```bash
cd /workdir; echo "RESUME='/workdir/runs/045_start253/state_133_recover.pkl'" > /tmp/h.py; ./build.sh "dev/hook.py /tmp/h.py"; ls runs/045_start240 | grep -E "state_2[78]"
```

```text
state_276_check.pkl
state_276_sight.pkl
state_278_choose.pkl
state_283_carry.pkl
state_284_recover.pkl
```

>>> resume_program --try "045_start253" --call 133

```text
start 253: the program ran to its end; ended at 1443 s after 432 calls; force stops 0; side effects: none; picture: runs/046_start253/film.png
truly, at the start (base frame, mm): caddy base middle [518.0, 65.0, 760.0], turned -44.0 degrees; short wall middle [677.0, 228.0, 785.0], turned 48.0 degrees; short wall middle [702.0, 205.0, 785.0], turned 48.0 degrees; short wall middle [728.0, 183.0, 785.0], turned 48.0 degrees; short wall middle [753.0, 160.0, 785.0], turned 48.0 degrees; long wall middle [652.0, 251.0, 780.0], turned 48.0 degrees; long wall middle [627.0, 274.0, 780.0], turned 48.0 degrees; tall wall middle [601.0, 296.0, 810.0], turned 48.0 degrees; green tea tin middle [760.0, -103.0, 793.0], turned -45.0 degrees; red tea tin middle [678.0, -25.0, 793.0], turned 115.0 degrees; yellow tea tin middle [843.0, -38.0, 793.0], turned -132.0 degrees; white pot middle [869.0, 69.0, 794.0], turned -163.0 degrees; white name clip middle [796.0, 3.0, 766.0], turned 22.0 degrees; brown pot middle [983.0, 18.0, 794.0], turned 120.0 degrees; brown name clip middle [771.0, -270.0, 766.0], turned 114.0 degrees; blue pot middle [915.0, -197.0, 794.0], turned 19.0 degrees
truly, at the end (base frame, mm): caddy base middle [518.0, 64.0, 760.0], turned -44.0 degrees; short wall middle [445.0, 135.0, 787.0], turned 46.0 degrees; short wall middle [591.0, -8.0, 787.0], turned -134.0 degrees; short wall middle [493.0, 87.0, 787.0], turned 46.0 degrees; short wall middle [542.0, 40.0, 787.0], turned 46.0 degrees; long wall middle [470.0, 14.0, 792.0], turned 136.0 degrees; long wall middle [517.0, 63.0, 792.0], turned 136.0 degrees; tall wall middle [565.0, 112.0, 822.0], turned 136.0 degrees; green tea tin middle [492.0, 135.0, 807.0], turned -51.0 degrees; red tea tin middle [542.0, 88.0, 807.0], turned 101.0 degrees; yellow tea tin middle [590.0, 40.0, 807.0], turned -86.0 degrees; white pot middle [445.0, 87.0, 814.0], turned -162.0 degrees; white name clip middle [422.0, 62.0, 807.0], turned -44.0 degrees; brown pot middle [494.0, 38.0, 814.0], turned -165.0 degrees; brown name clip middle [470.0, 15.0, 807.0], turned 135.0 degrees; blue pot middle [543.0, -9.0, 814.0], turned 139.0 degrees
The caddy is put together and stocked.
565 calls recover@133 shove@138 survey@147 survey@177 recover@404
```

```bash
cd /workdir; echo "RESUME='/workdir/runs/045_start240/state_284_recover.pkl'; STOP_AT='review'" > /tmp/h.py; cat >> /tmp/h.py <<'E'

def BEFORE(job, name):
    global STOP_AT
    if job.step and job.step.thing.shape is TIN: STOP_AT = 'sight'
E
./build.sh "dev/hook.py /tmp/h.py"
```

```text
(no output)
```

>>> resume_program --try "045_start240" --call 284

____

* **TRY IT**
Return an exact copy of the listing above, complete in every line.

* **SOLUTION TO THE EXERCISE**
```bash
cd /workdir; echo "RESUME='/workdir/runs/045_start253/state_133_recover.pkl'" > /tmp/h.py; ./build.sh "dev/hook.py /tmp/h.py"; ls runs/045_start240 | grep -E "state_2[78]"
```

```text
state_276_check.pkl
state_276_sight.pkl
state_278_choose.pkl
state_283_carry.pkl
state_284_recover.pkl
```

>>> resume_program --try "045_start253" --call 133

```text
start 253: the program ran to its end; ended at 1443 s after 432 calls; force stops 0; side effects: none; picture: runs/046_start253/film.png
truly, at the start (base frame, mm): caddy base middle [518.0, 65.0, 760.0], turned -44.0 degrees; short wall middle [677.0, 228.0, 785.0], turned 48.0 degrees; short wall middle [702.0, 205.0, 785.0], turned 48.0 degrees; short wall middle [728.0, 183.0, 785.0], turned 48.0 degrees; short wall middle [753.0, 160.0, 785.0], turned 48.0 degrees; long wall middle [652.0, 251.0, 780.0], turned 48.0 degrees; long wall middle [627.0, 274.0, 780.0], turned 48.0 degrees; tall wall middle [601.0, 296.0, 810.0], turned 48.0 degrees; green tea tin middle [760.0, -103.0, 793.0], turned -45.0 degrees; red tea tin middle [678.0, -25.0, 793.0], turned 115.0 degrees; yellow tea tin middle [843.0, -38.0, 793.0], turned -132.0 degrees; white pot middle [869.0, 69.0, 794.0], turned -163.0 degrees; white name clip middle [796.0, 3.0, 766.0], turned 22.0 degrees; brown pot middle [983.0, 18.0, 794.0], turned 120.0 degrees; brown name clip middle [771.0, -270.0, 766.0], turned 114.0 degrees; blue pot middle [915.0, -197.0, 794.0], turned 19.0 degrees
truly, at the end (base frame, mm): caddy base middle [518.0, 64.0, 760.0], turned -44.0 degrees; short wall middle [445.0, 135.0, 787.0], turned 46.0 degrees; short wall middle [591.0, -8.0, 787.0], turned -134.0 degrees; short wall middle [493.0, 87.0, 787.0], turned 46.0 degrees; short wall middle [542.0, 40.0, 787.0], turned 46.0 degrees; long wall middle [470.0, 14.0, 792.0], turned 136.0 degrees; long wall middle [517.0, 63.0, 792.0], turned 136.0 degrees; tall wall middle [565.0, 112.0, 822.0], turned 136.0 degrees; green tea tin middle [492.0, 135.0, 807.0], turned -51.0 degrees; red tea tin middle [542.0, 88.0, 807.0], turned 101.0 degrees; yellow tea tin middle [590.0, 40.0, 807.0], turned -86.0 degrees; white pot middle [445.0, 87.0, 814.0], turned -162.0 degrees; white name clip middle [422.0, 62.0, 807.0], turned -44.0 degrees; brown pot middle [494.0, 38.0, 814.0], turned -165.0 degrees; brown name clip middle [470.0, 15.0, 807.0], turned 135.0 degrees; blue pot middle [543.0, -9.0, 814.0], turned 139.0 degrees
The caddy is put together and stocked.
565 calls recover@133 shove@138 survey@147 survey@177 recover@404
```

```bash
cd /workdir; echo "RESUME='/workdir/runs/045_start240/state_284_recover.pkl'; STOP_AT='review'" > /tmp/h.py; cat >> /tmp/h.py <<'E'

def BEFORE(job, name):
    global STOP_AT
    if job.step and job.step.thing.shape is TIN: STOP_AT = 'sight'
E
./build.sh "dev/hook.py /tmp/h.py"
```

```text
(no output)
```

>>> resume_program --try "045_start240" --call 284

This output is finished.